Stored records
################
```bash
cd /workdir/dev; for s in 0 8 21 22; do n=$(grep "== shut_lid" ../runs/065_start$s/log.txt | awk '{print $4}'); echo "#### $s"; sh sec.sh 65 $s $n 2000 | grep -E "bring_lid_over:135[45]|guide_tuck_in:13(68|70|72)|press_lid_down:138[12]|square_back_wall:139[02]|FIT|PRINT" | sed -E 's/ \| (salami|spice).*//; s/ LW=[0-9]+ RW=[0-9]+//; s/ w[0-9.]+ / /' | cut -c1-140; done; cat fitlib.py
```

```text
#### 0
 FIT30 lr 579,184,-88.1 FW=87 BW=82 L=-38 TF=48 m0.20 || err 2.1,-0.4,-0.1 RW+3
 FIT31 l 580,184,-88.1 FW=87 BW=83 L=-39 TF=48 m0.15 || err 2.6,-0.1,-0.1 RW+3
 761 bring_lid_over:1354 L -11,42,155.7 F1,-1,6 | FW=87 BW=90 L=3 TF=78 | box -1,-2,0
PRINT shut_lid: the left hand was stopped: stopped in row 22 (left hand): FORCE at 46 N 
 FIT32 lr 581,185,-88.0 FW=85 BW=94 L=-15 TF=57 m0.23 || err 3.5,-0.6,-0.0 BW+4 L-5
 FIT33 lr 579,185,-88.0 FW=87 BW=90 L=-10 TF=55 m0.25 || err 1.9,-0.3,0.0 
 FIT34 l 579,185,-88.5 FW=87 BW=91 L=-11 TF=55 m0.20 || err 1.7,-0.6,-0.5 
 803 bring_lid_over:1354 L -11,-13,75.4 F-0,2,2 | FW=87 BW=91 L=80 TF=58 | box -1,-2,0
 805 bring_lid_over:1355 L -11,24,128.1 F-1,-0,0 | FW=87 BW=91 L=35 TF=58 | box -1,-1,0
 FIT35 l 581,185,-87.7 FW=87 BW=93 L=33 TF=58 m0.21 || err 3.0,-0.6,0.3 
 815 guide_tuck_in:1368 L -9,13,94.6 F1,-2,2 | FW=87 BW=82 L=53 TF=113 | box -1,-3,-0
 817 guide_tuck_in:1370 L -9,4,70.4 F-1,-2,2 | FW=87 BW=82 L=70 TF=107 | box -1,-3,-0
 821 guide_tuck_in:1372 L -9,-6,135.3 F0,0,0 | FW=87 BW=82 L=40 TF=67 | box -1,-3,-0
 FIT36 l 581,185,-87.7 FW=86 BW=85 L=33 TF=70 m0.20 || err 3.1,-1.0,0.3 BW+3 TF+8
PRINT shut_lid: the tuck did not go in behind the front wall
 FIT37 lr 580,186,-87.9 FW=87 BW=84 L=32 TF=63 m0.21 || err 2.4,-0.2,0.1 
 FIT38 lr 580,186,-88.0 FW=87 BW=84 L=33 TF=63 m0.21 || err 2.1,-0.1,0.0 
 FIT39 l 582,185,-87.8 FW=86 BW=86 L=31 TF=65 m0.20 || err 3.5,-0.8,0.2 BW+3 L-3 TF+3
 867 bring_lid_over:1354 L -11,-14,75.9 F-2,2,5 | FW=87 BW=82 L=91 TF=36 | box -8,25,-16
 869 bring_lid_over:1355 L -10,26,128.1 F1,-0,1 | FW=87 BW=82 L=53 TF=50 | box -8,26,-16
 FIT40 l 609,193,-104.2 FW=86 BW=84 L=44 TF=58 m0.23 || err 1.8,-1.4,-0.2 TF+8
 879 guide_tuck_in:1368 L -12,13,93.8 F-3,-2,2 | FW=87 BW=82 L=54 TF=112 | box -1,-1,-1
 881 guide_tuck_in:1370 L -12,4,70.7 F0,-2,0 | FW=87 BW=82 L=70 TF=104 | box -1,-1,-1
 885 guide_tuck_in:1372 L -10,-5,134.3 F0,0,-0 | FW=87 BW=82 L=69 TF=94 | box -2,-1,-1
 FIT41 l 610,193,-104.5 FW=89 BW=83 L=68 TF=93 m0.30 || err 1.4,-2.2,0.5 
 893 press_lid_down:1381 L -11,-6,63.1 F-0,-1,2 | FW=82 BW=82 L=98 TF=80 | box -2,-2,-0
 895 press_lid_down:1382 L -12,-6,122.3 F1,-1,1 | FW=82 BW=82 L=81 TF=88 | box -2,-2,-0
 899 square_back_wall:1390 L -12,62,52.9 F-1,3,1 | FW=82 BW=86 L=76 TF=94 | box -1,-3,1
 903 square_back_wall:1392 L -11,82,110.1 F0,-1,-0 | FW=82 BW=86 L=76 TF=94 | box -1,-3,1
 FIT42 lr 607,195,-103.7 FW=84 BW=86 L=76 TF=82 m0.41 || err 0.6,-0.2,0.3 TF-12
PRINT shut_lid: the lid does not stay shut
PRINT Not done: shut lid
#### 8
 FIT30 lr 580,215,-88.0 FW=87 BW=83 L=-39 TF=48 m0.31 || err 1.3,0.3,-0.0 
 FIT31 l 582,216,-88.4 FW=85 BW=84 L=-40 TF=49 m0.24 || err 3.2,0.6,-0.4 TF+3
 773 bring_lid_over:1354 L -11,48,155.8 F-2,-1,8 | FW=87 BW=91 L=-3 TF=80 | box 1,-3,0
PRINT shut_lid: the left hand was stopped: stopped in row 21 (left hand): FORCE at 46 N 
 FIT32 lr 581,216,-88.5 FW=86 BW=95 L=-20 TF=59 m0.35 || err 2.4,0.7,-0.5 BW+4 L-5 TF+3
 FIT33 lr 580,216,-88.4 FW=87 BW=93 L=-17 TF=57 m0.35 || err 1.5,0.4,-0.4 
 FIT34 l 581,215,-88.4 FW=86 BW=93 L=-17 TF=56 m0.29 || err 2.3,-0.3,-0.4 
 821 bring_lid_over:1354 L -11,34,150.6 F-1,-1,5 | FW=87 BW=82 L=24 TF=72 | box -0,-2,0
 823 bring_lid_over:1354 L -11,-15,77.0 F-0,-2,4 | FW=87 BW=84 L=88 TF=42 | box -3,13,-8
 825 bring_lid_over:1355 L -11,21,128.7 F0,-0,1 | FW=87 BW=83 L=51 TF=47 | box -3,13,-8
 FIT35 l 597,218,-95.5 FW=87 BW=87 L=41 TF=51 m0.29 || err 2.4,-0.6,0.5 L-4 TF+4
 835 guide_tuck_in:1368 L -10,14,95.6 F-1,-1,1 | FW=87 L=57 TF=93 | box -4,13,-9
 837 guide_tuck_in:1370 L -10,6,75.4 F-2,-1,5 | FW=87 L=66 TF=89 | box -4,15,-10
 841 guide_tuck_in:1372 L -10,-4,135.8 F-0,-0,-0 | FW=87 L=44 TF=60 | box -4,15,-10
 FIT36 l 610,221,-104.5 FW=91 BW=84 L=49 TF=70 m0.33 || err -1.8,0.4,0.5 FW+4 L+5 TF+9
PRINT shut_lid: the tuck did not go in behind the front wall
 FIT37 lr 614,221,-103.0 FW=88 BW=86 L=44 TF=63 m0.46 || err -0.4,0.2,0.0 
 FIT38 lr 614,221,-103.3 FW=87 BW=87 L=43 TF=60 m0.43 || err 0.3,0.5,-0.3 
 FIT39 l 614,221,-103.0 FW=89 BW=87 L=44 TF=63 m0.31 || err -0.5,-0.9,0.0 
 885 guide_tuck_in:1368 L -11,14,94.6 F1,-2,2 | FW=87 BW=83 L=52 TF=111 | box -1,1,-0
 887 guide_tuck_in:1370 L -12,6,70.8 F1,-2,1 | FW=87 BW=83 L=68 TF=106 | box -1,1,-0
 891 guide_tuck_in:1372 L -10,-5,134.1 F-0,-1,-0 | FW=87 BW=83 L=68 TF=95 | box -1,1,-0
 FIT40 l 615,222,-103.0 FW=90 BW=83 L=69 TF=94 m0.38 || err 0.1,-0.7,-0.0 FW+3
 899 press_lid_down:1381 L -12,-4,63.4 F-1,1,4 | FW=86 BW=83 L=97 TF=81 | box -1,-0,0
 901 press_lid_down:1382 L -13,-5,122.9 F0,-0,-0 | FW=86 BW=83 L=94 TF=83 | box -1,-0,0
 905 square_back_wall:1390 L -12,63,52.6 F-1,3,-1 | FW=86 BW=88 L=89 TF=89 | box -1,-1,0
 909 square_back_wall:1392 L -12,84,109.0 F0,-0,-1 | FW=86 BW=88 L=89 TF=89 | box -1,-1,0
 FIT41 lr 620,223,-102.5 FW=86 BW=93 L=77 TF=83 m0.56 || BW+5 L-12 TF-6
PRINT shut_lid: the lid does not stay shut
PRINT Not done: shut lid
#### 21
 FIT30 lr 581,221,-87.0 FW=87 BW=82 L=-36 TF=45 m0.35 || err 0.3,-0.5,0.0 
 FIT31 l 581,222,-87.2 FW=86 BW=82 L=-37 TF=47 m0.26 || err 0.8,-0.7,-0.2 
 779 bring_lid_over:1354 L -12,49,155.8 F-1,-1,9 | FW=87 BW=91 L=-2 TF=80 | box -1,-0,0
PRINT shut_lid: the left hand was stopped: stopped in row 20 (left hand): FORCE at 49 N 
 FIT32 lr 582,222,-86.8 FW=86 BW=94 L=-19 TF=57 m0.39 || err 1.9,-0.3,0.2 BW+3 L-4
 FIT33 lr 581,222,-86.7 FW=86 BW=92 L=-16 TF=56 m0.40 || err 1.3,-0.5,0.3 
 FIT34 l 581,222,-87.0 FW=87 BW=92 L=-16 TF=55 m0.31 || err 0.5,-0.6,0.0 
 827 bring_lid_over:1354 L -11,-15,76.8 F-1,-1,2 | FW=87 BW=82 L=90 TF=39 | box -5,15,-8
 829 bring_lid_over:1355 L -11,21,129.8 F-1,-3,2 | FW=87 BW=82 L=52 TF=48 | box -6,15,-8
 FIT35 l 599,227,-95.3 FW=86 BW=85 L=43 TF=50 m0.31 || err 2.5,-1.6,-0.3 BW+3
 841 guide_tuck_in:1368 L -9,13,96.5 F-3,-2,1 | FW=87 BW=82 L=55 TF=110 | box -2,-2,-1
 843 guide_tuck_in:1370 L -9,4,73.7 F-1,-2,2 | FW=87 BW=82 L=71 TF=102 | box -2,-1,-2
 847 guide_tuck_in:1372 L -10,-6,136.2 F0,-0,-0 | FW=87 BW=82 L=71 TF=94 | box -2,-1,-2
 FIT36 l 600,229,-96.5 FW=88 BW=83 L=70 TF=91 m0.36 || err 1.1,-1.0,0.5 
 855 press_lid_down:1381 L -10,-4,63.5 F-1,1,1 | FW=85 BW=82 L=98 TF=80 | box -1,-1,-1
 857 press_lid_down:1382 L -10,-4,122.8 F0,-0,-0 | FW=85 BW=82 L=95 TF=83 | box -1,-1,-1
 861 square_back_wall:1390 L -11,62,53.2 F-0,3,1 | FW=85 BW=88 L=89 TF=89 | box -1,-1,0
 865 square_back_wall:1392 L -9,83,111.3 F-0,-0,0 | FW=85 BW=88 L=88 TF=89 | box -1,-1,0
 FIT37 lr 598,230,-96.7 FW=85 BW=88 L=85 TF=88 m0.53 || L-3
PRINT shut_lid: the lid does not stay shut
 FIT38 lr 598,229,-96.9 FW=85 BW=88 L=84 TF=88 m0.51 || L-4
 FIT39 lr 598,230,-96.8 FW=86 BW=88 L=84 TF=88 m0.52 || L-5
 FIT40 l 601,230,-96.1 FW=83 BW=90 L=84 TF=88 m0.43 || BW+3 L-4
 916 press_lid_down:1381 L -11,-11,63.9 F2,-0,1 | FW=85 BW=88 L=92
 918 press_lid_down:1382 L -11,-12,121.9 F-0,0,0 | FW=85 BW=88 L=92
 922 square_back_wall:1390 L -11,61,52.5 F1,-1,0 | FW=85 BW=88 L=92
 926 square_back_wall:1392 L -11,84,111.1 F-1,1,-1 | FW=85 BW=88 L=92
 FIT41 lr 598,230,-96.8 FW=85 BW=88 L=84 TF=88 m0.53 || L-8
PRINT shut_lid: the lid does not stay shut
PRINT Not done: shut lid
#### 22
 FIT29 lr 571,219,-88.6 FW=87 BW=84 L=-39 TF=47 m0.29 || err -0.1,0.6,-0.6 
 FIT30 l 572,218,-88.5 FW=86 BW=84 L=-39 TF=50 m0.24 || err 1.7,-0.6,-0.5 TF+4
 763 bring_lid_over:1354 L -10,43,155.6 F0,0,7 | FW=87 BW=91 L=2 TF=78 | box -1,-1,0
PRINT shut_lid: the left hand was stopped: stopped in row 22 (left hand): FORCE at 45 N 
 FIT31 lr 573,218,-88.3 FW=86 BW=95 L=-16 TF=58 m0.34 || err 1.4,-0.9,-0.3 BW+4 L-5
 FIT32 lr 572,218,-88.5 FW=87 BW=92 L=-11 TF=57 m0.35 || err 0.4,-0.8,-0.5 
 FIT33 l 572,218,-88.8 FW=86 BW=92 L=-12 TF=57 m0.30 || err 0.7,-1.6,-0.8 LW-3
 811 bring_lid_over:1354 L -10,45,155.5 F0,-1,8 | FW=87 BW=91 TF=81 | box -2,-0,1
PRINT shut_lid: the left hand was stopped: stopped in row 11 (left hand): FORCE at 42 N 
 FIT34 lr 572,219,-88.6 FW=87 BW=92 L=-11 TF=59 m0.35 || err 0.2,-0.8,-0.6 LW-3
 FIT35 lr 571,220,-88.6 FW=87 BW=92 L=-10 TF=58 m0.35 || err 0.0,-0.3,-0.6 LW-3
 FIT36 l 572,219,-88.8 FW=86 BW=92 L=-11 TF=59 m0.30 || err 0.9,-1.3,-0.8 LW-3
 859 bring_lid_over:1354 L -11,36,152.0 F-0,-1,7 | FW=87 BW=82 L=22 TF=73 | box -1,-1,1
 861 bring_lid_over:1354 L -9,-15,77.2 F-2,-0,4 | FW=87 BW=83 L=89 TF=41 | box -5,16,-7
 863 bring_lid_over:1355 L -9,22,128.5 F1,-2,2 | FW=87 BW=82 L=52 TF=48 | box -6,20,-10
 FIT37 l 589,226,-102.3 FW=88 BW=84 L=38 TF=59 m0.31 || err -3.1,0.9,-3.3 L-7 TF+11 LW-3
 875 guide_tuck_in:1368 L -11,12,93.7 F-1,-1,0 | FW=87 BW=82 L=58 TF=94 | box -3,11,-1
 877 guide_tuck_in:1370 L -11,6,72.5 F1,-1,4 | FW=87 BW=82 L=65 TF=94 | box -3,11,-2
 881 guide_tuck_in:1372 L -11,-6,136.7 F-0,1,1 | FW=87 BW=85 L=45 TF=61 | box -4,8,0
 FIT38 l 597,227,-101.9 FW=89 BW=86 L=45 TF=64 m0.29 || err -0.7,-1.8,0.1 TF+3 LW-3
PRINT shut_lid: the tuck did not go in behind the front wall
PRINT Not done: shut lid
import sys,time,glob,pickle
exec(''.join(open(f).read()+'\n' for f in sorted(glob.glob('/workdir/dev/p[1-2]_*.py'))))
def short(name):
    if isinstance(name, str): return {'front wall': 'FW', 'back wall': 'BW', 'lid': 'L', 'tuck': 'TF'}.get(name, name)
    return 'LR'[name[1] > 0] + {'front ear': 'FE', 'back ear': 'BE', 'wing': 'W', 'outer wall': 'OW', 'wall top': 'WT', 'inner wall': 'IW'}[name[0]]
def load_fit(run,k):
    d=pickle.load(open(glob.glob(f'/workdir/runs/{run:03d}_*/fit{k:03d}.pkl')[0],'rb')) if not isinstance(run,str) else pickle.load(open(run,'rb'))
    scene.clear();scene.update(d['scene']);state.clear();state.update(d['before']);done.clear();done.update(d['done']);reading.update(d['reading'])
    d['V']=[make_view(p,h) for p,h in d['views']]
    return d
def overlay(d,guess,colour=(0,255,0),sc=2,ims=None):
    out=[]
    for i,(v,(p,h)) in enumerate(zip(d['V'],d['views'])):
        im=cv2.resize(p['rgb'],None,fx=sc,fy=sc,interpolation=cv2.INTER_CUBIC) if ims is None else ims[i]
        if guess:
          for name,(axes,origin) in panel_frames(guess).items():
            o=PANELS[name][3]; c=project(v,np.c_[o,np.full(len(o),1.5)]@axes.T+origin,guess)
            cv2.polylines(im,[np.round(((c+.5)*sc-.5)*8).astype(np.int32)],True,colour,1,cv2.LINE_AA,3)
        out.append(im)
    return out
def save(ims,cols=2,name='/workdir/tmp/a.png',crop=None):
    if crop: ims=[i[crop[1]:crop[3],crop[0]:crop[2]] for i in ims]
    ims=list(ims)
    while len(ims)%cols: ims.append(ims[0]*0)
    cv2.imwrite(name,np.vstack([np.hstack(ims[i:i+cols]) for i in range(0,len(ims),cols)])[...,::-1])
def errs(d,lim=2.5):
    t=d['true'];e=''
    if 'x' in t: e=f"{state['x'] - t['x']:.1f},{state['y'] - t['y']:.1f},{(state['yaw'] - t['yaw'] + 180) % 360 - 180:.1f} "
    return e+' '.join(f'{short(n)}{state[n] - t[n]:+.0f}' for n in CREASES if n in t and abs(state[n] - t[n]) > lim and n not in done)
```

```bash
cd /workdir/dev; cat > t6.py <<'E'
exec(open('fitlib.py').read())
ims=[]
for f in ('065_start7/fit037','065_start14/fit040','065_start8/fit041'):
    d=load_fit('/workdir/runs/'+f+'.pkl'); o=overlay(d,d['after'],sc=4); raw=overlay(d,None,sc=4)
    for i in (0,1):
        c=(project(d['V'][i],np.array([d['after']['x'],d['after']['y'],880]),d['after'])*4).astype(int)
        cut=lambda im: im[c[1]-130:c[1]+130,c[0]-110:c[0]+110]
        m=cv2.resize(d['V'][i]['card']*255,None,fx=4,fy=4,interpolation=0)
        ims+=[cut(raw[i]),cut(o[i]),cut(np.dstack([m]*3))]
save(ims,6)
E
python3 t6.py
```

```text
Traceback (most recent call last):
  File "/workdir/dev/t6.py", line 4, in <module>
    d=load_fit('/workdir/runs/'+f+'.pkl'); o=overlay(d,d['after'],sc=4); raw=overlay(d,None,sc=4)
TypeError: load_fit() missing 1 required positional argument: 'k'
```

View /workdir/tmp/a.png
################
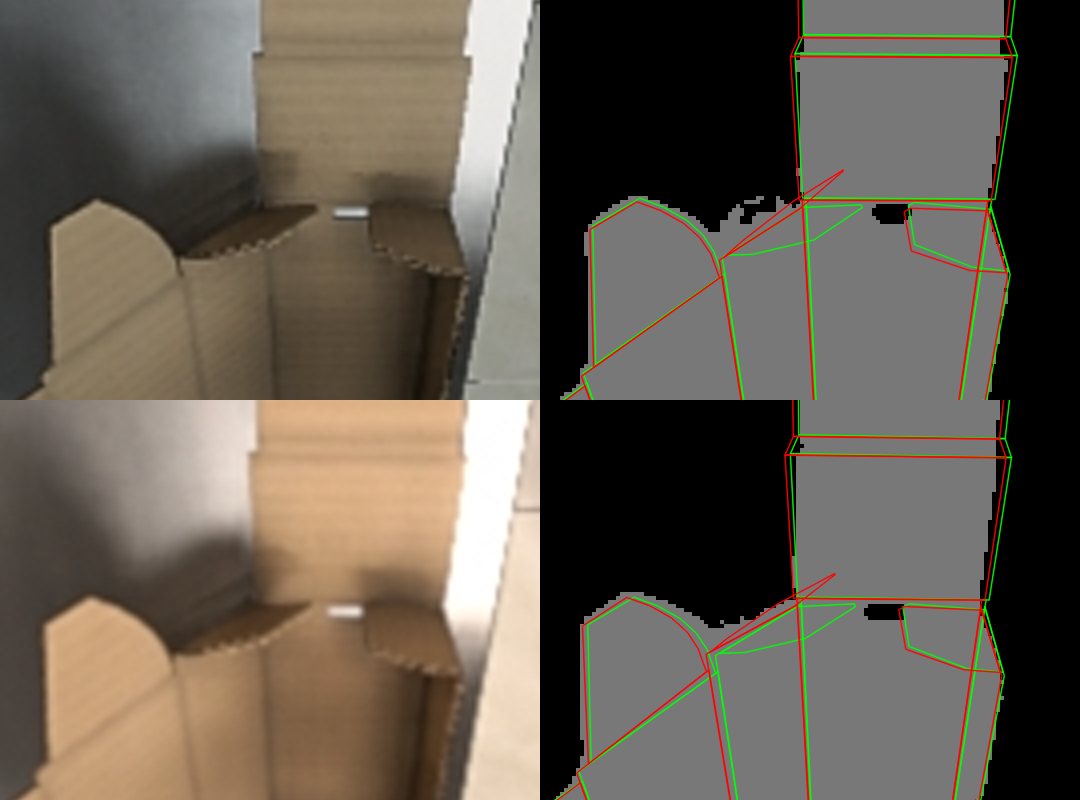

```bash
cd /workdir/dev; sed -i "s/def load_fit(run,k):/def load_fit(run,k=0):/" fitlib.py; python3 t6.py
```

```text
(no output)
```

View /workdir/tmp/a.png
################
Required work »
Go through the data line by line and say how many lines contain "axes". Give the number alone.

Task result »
2